1) DO NOT Top Post, backwards it's because that's, reply below what you're replying to. 2) DO NOT Bulk Quote, trim what you're replying to down to the minimum size needed to convey the relavant context. 3) DO NOT Block Reply, piecewise interleave your replies below each piece of context to which you are replying. 4) DO NOT send HTML, set you rmailer to compose and send plain text emails.
Far too many breaking basic "email netiquette" lately. Learn more by searching that quote.
5) WRAP your lines at around 72 characters long, or set your mailer to do this.
This one is bullshit.
Let my MUA wrap to whatever its window size is.

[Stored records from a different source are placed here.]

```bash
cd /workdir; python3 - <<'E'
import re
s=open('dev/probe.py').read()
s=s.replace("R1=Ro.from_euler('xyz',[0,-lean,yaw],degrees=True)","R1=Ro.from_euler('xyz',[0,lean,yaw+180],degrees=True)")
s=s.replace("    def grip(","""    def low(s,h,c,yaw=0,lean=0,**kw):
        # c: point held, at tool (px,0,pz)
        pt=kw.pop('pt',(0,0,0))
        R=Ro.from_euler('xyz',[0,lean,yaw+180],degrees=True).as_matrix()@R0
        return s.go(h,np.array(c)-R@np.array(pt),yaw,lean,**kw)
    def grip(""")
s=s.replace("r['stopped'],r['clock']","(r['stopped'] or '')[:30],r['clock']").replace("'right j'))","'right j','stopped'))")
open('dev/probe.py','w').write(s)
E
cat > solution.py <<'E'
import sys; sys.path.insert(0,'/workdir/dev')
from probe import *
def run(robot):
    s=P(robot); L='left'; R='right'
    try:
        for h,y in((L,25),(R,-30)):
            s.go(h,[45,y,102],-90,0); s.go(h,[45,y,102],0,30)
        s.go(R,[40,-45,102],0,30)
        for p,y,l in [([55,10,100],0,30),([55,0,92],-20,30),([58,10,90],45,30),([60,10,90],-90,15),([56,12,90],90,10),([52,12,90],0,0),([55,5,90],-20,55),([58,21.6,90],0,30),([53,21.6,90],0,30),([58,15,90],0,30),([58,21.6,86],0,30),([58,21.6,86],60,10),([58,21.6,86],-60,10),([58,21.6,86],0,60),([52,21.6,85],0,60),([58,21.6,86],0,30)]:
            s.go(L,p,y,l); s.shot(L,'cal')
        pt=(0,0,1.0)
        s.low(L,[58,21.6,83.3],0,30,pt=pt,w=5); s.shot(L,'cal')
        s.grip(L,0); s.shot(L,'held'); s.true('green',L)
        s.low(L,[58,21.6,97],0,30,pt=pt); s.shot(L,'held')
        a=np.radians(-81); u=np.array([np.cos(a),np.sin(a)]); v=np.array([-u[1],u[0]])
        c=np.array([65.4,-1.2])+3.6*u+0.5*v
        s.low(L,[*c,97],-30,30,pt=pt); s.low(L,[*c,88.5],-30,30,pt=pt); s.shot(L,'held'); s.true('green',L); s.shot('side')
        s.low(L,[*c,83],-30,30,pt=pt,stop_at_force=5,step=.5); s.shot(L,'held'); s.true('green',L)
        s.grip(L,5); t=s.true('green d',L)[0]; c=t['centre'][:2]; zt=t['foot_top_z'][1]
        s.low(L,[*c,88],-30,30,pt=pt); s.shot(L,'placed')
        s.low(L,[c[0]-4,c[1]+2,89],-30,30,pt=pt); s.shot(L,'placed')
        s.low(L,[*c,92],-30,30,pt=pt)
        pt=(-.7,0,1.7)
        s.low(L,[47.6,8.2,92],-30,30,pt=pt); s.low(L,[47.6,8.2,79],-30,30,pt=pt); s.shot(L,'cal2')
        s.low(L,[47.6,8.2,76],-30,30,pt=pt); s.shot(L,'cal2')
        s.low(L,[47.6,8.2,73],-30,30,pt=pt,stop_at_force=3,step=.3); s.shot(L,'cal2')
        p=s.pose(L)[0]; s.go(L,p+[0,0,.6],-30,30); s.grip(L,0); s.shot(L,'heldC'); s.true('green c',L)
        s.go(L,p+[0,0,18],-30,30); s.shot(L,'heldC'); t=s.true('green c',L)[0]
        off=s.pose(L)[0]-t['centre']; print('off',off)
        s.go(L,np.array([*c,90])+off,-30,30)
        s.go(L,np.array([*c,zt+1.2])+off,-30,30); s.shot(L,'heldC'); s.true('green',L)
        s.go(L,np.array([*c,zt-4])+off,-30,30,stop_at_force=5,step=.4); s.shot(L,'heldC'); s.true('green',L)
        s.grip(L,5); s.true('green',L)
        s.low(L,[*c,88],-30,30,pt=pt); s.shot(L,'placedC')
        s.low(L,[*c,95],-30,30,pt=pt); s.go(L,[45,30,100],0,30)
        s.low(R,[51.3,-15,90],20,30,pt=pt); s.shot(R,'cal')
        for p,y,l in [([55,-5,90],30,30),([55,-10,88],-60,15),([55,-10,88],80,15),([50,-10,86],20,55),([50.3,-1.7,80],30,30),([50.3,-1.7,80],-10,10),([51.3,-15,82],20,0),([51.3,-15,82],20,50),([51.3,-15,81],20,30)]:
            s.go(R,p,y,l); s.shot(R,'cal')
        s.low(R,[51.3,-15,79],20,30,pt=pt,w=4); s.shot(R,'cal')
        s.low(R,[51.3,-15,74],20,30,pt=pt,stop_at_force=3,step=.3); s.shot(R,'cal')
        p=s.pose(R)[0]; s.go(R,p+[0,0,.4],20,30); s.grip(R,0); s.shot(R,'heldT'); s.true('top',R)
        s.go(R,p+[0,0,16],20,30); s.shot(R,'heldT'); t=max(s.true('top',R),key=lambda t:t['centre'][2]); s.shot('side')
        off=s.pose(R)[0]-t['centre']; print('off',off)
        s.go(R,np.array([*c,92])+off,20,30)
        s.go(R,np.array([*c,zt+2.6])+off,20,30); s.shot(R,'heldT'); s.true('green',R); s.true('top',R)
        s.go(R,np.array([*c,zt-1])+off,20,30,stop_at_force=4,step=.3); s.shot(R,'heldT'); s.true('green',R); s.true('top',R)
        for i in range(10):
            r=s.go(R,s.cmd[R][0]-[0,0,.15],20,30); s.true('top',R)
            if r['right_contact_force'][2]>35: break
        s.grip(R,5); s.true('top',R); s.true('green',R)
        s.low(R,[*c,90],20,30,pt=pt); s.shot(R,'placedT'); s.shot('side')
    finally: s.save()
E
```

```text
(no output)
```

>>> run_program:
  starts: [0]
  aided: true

Courier 10pt typeface on A4 letter, or 80x25 displays marginspace etc all common concepts all need hard line wrapping with contextual wrapping and layout in plaintext, as well as few MUA actually soft wrap for display but instead hard wrapping, let alone many webmail mangle beyond 70, many even shorter. Best is to apply the roughly 70 char email etiquette, which happens to allow at least a few levels of quoted replies by MUAs which in all likelihood will be hard wrapping single received lines anyways. Single lines in text editors are major pain, and the netiquette requires multiline reply editing anyways. Humans read parse and edit in line oriented book form anyways too. These old written and unwritten standards exist for reasons. If stupid lazy noobs want to invent a new charstream format, go spec it out. Else go read a nice multiline book. See also fmt(1) and neomutt options.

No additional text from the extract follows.